Zu viel House of Cards geschaut?

  • Neue Westfälische vom 25.04.2026: “Grüne wollen Amtszeit begrenzen”
  • Neue Westfälische vom 02.05.2025 “Das Amt und die Zeit“

Mehrfach gibt Herr Gödecker in seiner Berichterstattung zu, dass der Antrag der Grünen, die Aufsichtsratsmandate in Bad Oeynhausen in allen Gremien auf 10 Jahre zu begrenzen, eine gute Idee ist.

Weil aber die Schlagzeile „Politiker haben eine gute Idee und bringen sie als Antrag ein“ in Zeiten einer Empörungsgesellschaft, die ebendieser Redakteur allzu häufig selbst kritisiert, kaum Klicks und Reichweite bringt, muss natürlich irgendwo noch ein Skandal herbeigeschworen werden.

Portraitfoto von Dr.
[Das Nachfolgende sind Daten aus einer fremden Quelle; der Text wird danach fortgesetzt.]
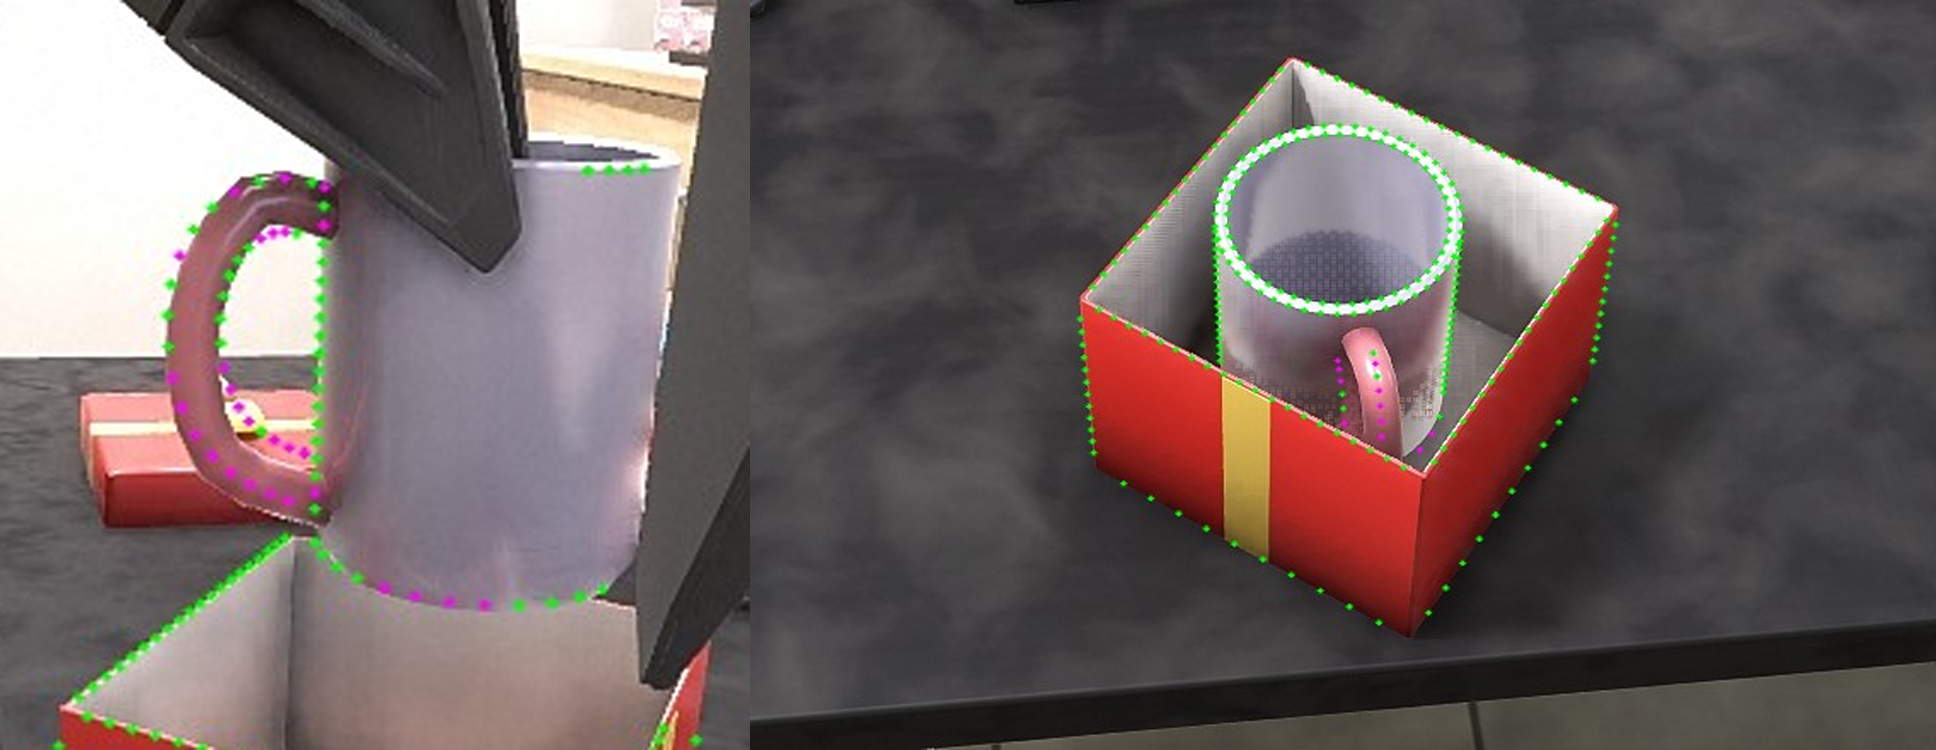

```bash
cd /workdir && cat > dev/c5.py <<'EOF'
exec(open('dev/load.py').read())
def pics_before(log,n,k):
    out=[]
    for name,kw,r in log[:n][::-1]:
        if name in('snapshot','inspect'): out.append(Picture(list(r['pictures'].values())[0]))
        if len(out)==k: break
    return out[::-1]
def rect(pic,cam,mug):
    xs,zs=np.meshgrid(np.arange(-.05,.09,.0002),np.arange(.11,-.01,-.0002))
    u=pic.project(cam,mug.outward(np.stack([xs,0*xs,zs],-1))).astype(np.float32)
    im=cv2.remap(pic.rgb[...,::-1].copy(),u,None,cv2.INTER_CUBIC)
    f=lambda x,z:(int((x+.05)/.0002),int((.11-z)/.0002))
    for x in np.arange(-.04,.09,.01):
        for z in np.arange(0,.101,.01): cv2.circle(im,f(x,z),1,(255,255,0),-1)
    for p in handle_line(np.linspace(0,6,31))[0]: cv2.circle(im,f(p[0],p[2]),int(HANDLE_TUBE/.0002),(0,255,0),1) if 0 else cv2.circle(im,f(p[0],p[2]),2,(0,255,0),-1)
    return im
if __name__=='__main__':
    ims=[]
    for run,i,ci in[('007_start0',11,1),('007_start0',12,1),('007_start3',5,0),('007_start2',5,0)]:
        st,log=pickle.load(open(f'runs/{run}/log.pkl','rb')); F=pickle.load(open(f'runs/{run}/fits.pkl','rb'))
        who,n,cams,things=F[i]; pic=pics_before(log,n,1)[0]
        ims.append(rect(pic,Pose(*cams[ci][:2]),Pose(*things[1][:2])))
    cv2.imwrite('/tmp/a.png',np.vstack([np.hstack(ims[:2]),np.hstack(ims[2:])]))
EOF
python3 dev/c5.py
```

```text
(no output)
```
Christian Fitte
Christian Fitte – stellv. Fraktionsvorsitzender
Man verändere geringfügig die Fakten, die der allgemein informierte Leser im Detail nicht kennt, und unterstellt der Fraktion, die eine gute Idee hatte, nichts weniger als Doppelmoral und Vetternwirtschaft.

Im konkreten Fall unterstellt Herr Gödecker, dass die Grünen ihren ehemaligen Fraktionsvorsitzenden, der damals langjähriges Aufsichtsratsmitglied der SGW war, schützen wollten und nun mit dem Antrag der zukünftigen Amtszeitbegrenzung ihr schlechtes Gewissen heilen wollen.

Was verschwiegen wird: Der damalige Antrag der FDP kam drei Wochen vor der Kommunalwahl. Was, außer einem enormen Verwaltungsaufwand, hätte ein sofortiger Rücktritt gebracht, wenn ebendiese Gremien drei Wochen später sowieso neu besetzt werden?

Außerdem behauptet Herr Gödecker, dass der damalige und der jetzige Antrag deckungsgleich seien. Im FDP-Antrag ging es allerdings ausschließlich um den SGW-Aufsichtsrat in der damals aktuellen Besetzung. Der Antrag der Grünen beinhaltet alle städtischen Unternehmen auch für die Zukunft.

Richtig ist, dass der Antrag eine Lehre aus verbesserungswürdigen Strukturen der Vergangenheit ist. Wenn Fehler der Vergangenheit aber nicht mehr zu heilen sind, ist es zumindest die Pflicht einer verantwortungsvollen Politik, die Strukturen in Zukunft besser zu machen.

Dass ein solcher Versuch in der Lokalpresse derart skandalisiert wird, ist befremdlich.
Mit solch böswilligem Journalismus treibt man nicht nur die Wählerinnen und Wähler in die Arme extremistischer Parteien, (weil die etablierten Parteien ja nur noch an sich selbst denken und nichts mehr auf die Reihe kriegen) sondern sorgt gleichzeitig dafür, dass immer weniger Menschen sich ehrenamtlich um ein politisches Mandat bewerben.